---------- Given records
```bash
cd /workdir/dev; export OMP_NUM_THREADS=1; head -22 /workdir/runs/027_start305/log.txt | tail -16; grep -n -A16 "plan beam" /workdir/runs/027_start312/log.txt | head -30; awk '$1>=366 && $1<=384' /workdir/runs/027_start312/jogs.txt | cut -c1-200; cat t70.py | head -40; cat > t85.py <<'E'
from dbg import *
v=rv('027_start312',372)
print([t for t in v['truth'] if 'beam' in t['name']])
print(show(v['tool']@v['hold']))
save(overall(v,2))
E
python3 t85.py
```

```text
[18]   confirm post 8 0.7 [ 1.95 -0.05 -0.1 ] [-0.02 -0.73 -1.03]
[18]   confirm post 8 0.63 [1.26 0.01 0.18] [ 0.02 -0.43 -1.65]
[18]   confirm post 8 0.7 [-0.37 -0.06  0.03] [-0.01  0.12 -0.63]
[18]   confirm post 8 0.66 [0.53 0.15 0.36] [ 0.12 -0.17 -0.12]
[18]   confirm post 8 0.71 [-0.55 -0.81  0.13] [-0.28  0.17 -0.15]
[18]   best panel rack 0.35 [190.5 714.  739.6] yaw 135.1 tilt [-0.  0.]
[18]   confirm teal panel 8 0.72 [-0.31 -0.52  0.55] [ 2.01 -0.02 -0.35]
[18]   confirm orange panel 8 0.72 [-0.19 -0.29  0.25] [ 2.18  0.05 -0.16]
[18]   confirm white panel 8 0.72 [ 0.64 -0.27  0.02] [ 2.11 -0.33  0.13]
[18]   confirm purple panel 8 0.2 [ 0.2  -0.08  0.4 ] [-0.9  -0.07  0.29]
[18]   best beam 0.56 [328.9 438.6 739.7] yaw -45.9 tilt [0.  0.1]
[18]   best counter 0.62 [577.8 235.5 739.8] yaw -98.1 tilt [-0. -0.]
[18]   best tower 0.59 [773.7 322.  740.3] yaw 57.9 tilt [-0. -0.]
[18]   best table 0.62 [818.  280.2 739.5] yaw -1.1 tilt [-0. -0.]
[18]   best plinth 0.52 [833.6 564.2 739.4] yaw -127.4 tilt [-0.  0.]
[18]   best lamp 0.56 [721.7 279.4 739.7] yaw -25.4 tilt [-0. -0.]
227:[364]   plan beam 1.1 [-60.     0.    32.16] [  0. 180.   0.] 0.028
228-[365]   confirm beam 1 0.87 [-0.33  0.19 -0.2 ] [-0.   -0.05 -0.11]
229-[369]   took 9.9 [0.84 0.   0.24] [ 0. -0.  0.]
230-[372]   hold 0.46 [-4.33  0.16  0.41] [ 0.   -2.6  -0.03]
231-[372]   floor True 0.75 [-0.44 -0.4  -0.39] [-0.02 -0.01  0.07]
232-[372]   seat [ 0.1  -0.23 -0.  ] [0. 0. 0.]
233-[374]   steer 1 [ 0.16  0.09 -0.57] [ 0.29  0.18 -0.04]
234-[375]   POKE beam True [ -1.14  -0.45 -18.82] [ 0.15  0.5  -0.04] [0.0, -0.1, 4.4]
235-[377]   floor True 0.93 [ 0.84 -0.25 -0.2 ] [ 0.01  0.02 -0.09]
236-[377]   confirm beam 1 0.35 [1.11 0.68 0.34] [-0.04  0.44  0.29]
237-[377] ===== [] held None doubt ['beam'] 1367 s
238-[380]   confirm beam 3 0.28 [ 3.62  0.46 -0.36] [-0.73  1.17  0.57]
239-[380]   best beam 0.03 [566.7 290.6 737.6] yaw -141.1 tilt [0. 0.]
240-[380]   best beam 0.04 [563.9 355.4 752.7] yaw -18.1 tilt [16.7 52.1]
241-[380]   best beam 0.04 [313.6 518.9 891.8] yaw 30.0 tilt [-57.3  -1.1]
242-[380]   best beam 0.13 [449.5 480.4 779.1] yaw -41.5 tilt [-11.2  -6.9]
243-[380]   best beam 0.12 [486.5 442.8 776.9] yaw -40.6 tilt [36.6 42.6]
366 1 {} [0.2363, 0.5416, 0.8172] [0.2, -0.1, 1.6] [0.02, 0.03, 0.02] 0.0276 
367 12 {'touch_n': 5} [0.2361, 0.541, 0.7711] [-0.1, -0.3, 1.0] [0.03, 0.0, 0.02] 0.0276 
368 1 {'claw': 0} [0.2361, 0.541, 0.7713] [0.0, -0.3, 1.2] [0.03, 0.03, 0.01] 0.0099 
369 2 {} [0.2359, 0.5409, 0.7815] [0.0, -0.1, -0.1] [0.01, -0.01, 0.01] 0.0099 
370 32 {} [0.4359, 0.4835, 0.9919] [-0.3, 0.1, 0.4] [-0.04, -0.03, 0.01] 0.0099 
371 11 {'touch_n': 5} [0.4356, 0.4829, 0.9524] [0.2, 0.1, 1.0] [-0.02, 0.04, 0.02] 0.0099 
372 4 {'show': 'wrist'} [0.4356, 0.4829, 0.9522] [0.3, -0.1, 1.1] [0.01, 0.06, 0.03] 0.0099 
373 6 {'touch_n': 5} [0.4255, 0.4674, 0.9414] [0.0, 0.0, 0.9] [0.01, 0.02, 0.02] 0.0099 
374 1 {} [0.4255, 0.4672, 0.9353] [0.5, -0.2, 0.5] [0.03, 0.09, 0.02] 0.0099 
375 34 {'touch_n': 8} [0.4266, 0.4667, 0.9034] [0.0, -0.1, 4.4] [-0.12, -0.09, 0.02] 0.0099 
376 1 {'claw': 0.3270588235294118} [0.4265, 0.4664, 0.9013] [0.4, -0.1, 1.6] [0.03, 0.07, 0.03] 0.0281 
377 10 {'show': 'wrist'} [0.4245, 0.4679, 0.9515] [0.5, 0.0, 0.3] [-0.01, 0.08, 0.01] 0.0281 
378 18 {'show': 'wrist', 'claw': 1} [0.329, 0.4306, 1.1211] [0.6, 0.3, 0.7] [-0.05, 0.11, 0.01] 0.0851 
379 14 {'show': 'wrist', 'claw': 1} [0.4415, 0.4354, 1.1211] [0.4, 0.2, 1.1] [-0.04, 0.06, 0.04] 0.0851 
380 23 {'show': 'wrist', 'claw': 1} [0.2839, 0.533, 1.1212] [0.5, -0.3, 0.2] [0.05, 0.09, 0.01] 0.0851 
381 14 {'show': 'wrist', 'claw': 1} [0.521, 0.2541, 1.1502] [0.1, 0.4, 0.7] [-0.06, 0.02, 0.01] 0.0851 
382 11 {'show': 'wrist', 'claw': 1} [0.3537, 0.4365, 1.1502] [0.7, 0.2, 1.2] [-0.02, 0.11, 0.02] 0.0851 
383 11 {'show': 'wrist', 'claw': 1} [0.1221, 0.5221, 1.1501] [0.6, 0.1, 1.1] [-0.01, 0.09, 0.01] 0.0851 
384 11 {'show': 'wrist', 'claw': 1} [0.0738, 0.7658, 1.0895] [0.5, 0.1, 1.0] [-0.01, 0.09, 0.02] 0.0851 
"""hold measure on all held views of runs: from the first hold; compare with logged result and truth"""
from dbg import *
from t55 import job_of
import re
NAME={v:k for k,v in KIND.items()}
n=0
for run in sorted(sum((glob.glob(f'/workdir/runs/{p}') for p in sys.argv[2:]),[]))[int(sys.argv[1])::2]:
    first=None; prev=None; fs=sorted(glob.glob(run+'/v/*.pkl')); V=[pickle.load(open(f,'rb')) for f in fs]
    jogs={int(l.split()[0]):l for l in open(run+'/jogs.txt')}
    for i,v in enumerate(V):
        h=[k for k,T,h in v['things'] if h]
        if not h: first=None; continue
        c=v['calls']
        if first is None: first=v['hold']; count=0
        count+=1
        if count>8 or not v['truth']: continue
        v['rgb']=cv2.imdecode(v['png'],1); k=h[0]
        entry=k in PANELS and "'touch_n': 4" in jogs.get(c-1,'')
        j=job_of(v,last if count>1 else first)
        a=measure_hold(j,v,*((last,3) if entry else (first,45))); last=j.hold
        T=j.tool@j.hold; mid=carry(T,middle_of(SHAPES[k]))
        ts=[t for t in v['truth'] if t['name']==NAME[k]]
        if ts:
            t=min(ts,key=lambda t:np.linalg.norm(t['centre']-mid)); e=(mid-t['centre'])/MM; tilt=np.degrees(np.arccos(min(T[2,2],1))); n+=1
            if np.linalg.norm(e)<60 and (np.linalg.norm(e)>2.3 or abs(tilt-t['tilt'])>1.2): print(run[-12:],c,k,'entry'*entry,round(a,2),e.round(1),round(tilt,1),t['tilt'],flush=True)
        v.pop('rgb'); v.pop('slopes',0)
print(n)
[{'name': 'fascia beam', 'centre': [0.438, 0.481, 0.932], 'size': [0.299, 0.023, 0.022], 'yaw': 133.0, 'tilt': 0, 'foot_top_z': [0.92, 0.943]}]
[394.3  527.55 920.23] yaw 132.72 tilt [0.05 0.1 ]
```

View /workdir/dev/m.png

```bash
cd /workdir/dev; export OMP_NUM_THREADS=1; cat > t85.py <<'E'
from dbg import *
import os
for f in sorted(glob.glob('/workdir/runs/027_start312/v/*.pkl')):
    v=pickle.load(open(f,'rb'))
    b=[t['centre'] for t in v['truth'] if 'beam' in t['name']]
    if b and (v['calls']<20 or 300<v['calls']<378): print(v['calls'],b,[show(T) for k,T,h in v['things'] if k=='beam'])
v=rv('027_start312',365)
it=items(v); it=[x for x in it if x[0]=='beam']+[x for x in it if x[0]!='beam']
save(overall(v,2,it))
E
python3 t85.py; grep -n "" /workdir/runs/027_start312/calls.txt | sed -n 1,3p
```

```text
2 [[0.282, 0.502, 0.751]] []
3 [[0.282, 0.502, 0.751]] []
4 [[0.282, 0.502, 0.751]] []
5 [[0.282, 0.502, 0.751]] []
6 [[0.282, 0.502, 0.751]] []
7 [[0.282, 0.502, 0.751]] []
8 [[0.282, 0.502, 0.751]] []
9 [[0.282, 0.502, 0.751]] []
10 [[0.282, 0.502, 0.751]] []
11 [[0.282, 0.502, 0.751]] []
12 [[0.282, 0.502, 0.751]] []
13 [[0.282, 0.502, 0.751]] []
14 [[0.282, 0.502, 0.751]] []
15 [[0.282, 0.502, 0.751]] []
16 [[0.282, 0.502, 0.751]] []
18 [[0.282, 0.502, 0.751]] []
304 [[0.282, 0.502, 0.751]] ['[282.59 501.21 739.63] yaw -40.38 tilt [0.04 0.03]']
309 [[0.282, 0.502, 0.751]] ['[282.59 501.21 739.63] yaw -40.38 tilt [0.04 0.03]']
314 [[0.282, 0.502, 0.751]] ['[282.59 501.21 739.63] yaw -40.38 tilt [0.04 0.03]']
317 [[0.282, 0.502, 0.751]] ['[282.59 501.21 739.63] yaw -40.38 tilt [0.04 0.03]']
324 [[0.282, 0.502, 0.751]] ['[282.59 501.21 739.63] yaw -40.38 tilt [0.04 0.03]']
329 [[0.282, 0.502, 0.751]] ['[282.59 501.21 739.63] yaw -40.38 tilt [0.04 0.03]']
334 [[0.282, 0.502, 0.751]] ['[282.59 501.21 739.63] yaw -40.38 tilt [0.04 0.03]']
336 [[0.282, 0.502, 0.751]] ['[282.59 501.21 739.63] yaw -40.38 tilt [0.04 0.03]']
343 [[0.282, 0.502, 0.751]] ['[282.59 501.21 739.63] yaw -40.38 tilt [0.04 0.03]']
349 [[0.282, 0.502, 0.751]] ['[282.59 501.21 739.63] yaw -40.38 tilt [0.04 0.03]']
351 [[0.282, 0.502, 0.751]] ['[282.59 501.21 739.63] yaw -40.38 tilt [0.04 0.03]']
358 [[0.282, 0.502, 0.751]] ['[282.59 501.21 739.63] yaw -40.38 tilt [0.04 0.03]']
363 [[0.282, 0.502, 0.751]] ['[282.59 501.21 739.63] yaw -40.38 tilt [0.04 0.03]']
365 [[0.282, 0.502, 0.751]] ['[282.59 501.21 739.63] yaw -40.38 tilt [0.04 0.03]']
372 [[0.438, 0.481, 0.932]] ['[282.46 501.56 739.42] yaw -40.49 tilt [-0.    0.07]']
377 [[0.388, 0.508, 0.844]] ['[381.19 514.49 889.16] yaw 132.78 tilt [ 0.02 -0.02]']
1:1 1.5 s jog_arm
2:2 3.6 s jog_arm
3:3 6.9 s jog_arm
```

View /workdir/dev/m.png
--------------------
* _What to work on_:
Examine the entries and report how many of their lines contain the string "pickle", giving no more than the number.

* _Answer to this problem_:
2